Despite being incomplete from the point of view of technical realization, in general, this work shows that development of the method of laser–electron radiotherapy based on relativistic self-trapping of high-intensity light pulse is promising. The study corroborates the possibility of using commercially available femtosecond lasers [22, 23], which simplifies transition from the calculation–theoretical stage of development of the new method of radiation therapy to the experimental and technological stages.

Development of laser–electron therapy of deep regions has objective prerequisites since it demonstrates certain advantages relative to traditional methods, and the number of these advantages can increase with accumulation of new data. For example, the small size of the setup, its much lower and gradually decreasing cost, and the possibility of using commercially available lasers represent important advantages of the laser–electron therapy relative to the hadron one. It should also be noted that these advantages are preserved also relative to traditional electron accelerators of the 100–250-MeV class that enable deep radiation therapy. Demonstrated focusability of a non-monoenergetic electron beam by quadruple magnetic lenses [8, 24] indicates the possibility of localization of the absorbed dose for laser-accelerated electrons, which could probably compete with the Bragg peak of protons/ions. The spider-like scheme of parallel splitting of the laser beam would allow treatment of patients in several therapeutic rooms simultaneously thereby reducing occupation time of the irradiation setup per session, which is impossible from practical point of view for charged-particle beams. Evolution of a number of physical processes accompanying propagation of VHEE electron bunch in a tissue also offers several advantages, such as relatively low scattering in air and biotissues determined by factor \({{E}^{{ - 2}}}\), weak sensitivity to inhomogeneities (regions of bone tissue) [25], dosimetric advantage relative to classical sources related to somewhat lower damage of healthy tissues while retaining therapeutic effect in the affected area, which was noted in a number of studies on dosimetry for short VHEE bunches. Finally, we note that the FLASH effect that ensures orders of magnitude higher rate of dose deposition relative to that achieved so far with traditional sources is guaranteed with a laser source, which can have an impact at the stage of chemical transformations in cells. This does not exclude the possibility of enhancing positive effects of the FLASH phenomenon, although this requires further analysis.

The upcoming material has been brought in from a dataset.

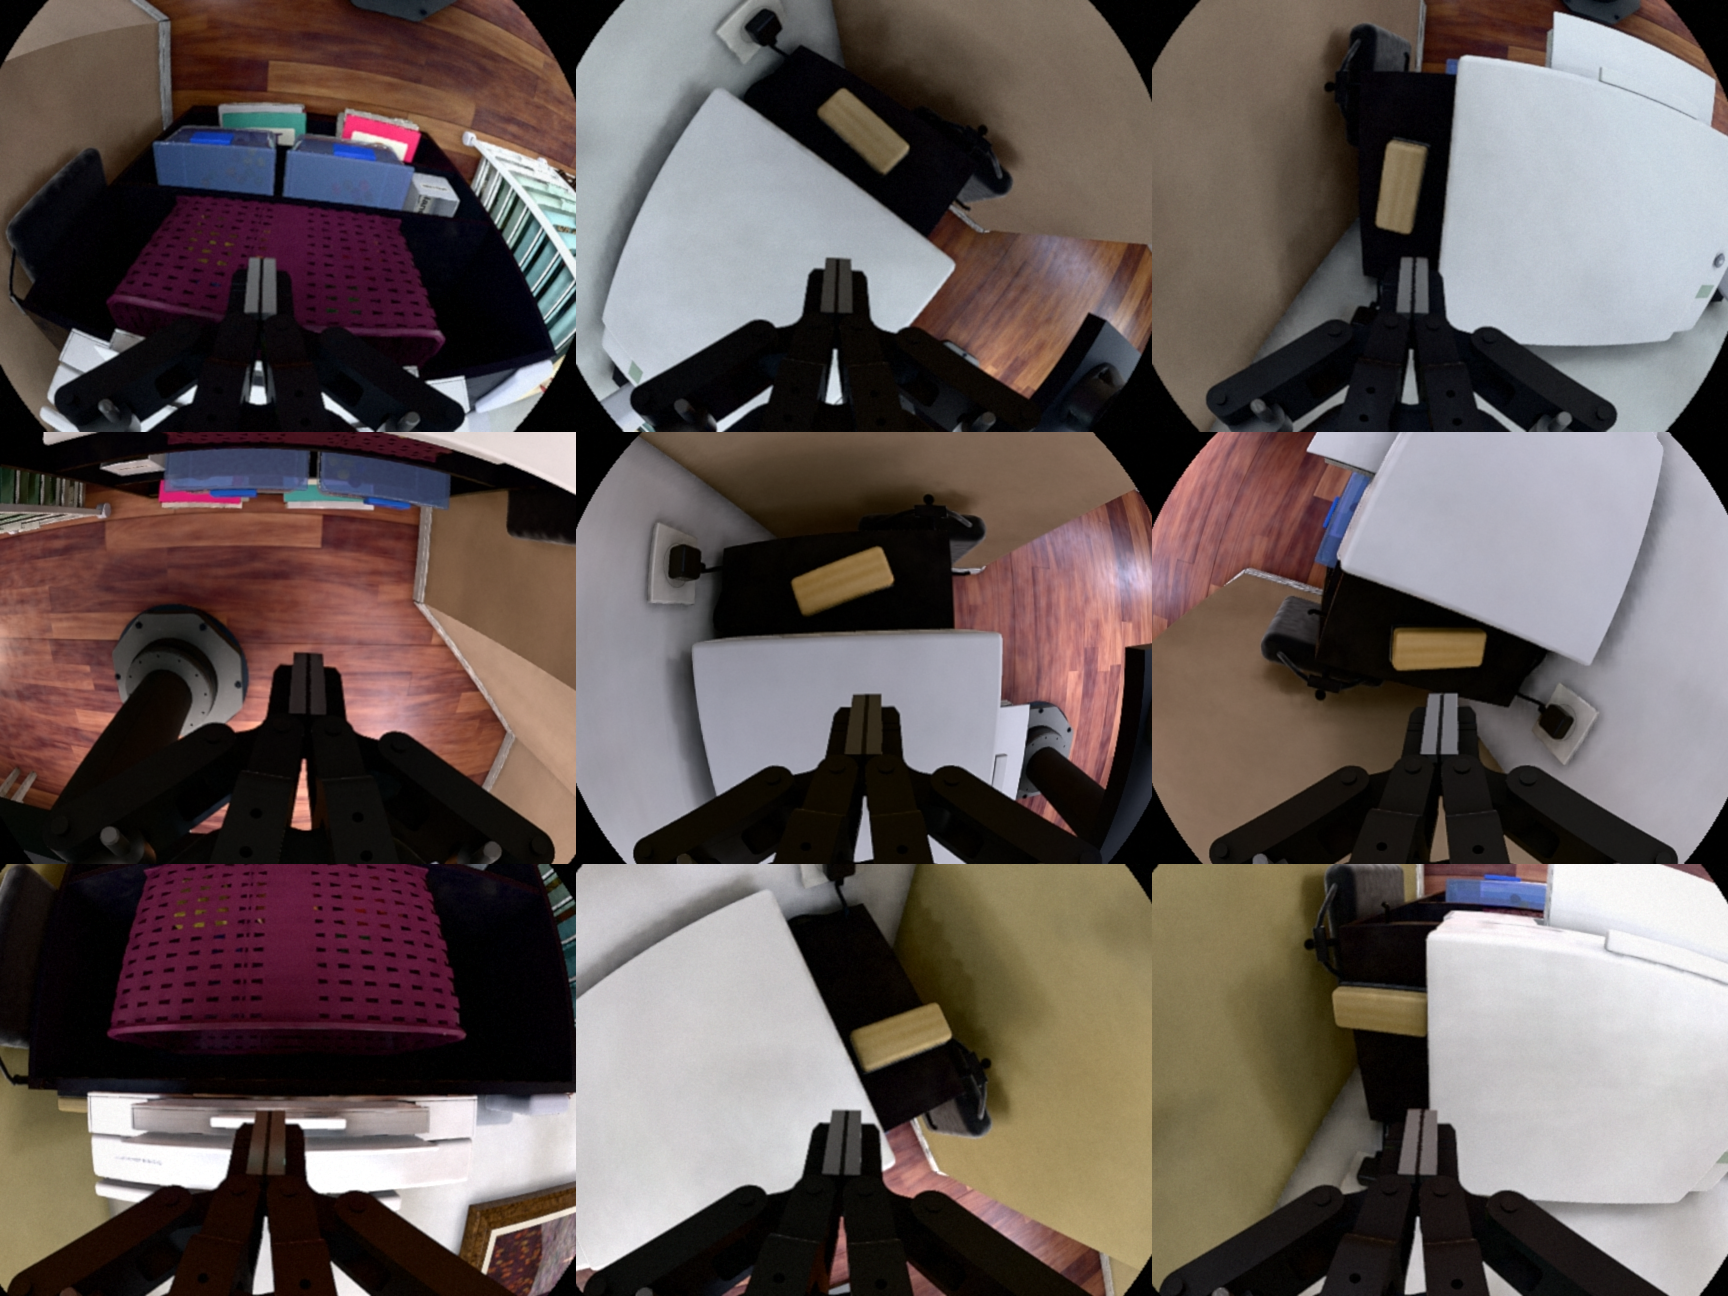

As a final note, we should mention one more possible variant of the laser FLASH radiotherapy. The fact is that, in addition to VHEE, the laser electron source creates much more electrons accelerated to moderate energies in the 5–20-MeV range. Their bremsstrahlung radiation can produce a record flux of photons of therapeutic energies [26]. Estimating the prospects of such a method relative to traditional gamma therapy represents an interesting and important task.